Elgin knew the man was dying inside, his life shattered and crumbling down around him. He knew he was being asked to destroy the tape recording, which was the only evidence of his wife’s misdeeds. He also knew he’d make the same illegal suggestion if the tables were turned.

“I’m sorry, man. It’s not up to me anymore.” He placed an arm around Kelly’s shoulders as they watched Tommy being led from the room. “Are you okay, babe?”

“Yes.” Her mind was on the past: A time when friendship between her and Tommy was taken for granted, as something that simply was and would always be. Then her thoughts flashed back to the present. “What took you so long?” she asked, only mildly annoyed now that the danger had passed. “Del Rio had a gun in my ribs.”

“I know,” he said, quickly placing a gentle kiss of love and relief to her furrowed brow. “And I had a sharpshooter on the roof across the street who couldn’t get a clear shot at him because you were in the way. I had to create a diversion to draw him away from you.”

“That’s something else I want to talk to you about. What’s the big idea of using my grandfather as a decoy? You shouldn’t have dragged him in on all this. He could have been hurt.”

“Are you kidding me? Those two old coots can smell a good fight brewing thirty miles away. From the moment Del Rio entered the bar, I was on the other side of the door holding the two of them off.”

“Ah. It was exciting, Kelly girl,” Mike said from the serving side of the bar. He plunked a glass of whiskey down in front of each of them, then held up a glass of his own brand of bourbon. “Here’s to the force…even though it ain’t what it used to be.” He downed his tea in one gulp and continued talking. “Hell, in my day we’da shot the bugger comin’ through the window. There’s always time later to figure out answers to all the questions.”
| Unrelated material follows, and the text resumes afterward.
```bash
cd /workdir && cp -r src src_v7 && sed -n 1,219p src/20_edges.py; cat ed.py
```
“Is that how he got in then? Through a window?” Kelly asked.

Your bedroom window,” Elgin said, sipping on his whiskey, hoping it would settle his nerves. Coming so close to losing her a third time had him frazzled. “My guess is that he came back to finish what he started in the stairwell, heard the recording, and came down here. We saw him go in. I thought you’d be safe enough with Shaw, even if he did discover the first wire, but Del Rio was a whole other story.”

“Shoulda shot him,” Mike grumbled, moving down the bar to toast the night with Bailey. “Bet you never thought to see the day when you’d be helpin’ cops instead of runnin’ from ’em.”

Bailey displayed a rare toothy grin and lowered his eyes in mock chagrin.

Elgin smiled at the two old men, but there was a sober, concerned expression in his eyes when he turned to look at Kelly.

“Del Rio tried to kill me?” she asked, as if she were finding it hard to believe, even of Del Rio.

“He was identified as the same man seen running from here the other night.”

She shook her head dazedly, overwhelmed by the night’s events and revelations.

“I have to go,” he said, knowing it wasn’t necessary to tell her why. “Will you be able to get some sleep? There’s a paramedic on standby outside. He might have something you can take.”

“No, I’m okay, really. I want to do whatever I can for Angie and the kids, but once they’re settled…” Her voice trailed off as she thought of the Shaw family, split up and in pain.

“You were right about Tommy,” Elgin said.

“That’s small consolation considering that he’ll have to go to jail, anyway, for concealing evidence. And Angie…” She couldn’t speak aloud her fears for Angie.

“I’m sorry, babe,” he said, a comforting arm around her shoulders. He kissed her lightly and gave her a small, encouraging smile. Then he followed Del Rio and the other officers out of the bar.